Years ago, Troye Sivan was the talk of all B-list celebrity discourse on Twitter. His YouTube following was cultish, and his melancholic, lovesick baritone vocals felt like an uninteresting, twink-ish divergence from the masterful works of previous art-pop pioneers. Maturing from the flocks of devout “stans,” Sivan treks towards the mainstream without losing his romantic roots.
Blue Neighborhood, Sivan’s 2016 debut depicted a sorrowful, Tumblr-esque daydream; it was a youthful, yet nonradical work. With innumerable thematic parallels to Lana Del Rey’s breakthrough Born to Die and Halsey’s dystopia-inspired Badlands, the album barely made ripples—and for good reason. I am no economist, yet I know an oversaturated market when I see one. His intended audience was uninterested, and Blue Neighborhood passed the pop world by.
Come 2017, his die-hard fans have grown up. Perhaps they traded in their Pac Sun chokers for more a mature look. I might even go so far as to say they have jobs. Hence, a shift to piano ballads and verses with pop’s elite e.g., “Dance to this (feat. Ariana Grande)” ushered in a new era for the Aussie native. Sivan was no longer a specialist for the internet’s niche.
Bloom (2017) introduced danceable “bops” and a glimpse of the sexual libre that would be fully realized in his third studio album. It was just the right concoction to get him on stage for a duo with Ms. Swift during her Reputation Stadium Tour and keep his work in the minds of global pop-heads before his five-year hibernation. With a solid repertoire of work under his belt (or jock strap) and a cemented character as a public icon, it is clear Sivan was out to perfect his “sound” through a third album. And so, he did.
To chemists, alkyl nitrites are volatile liquids or chemical reagents, substances gaseous at room temperature. To gay culture, they are much more. The aptly named “Rush,” Troye’s first single of Something to Give Each Other, is a head-pounding adage to inhalable sex drugs aka. “poppers” frequented by many with such tastes.

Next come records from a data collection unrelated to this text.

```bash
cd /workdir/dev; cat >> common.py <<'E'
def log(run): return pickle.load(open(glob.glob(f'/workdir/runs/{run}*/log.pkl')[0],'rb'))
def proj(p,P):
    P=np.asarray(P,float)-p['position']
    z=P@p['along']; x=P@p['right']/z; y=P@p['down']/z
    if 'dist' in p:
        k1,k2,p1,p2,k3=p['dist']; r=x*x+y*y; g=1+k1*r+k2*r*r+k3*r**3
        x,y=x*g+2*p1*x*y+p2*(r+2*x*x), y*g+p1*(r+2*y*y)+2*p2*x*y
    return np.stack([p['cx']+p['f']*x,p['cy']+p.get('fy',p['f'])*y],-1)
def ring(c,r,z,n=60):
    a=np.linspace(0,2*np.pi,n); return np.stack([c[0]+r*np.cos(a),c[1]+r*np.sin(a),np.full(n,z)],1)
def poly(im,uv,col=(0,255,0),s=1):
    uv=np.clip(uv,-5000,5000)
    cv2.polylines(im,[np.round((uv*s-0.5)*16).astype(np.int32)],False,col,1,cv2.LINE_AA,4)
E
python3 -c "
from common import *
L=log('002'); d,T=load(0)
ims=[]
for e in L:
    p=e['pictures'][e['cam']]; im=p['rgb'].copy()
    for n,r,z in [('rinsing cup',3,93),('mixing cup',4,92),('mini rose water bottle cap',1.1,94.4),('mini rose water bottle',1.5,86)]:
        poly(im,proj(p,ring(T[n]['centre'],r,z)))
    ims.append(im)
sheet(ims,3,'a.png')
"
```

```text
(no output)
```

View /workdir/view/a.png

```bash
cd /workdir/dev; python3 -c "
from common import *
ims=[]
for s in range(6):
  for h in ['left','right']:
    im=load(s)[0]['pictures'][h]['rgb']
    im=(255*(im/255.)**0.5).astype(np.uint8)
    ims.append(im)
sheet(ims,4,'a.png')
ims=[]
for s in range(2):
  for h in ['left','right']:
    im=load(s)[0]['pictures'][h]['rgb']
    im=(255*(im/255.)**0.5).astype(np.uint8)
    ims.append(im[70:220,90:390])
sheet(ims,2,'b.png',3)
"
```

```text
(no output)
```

Promoted in a flurry of snippets online and suggestive posters around Los Angeles and N.Y.C., the song smashed expectations and earned Sivan his first Grammy nominations. In speaking of its theme, Sivan describes “Rush” as “the feeling of kissing a sweaty stranger on a dancefloor, a 2-hour date that turned into a weekend, a crush, a winter, a summer.” If there is one thing Troye can do, it is maintaining a theme. The visceral single was followed by the October release of Something to Give Each Other, carrying the same sexuality and vivacity through all thirty-three minutes of the record.
Within the haze of lust, Sivan punctuates the record with playfulness. “Got Me Started” runs on a pitched sample of Bag Raiders’s memeified “Shooting Stars”—a shock to the unexpecting ear—but ages beautifully with a second listen. With a voice robotized by a 90s era vocoder, he acclaims “I’ve seen enough of your body/Come back and feel the vibe.” It is nothing but slick and high-paced, recounting the revival of romanticism—a “fresh start” between two unsuspecting souls.
Other tracks recycle his yearning for love, but on a global scale. “What’s The Time Where You Are” closely resembles a late-night voicemail, with the small cost of an international calling fee. Sivan longs, “I’m right on top of this groove/But god, I wish it was you” in an erotic stream of consciousness, while “Honey” celebrates the very existence of a soulmate.
Sonic perfection is no easy task—yet Sivan comes close—pure basslines and the voice of a sweated seductress carry the project to unforeseen heights. Straight women everywhere are now hooked on poppers, and it is Troye Sivan’s fault. His project solidifies his deserved status as a multi-generational pop idol, and gives promise to a more electric, alluring future for the genre.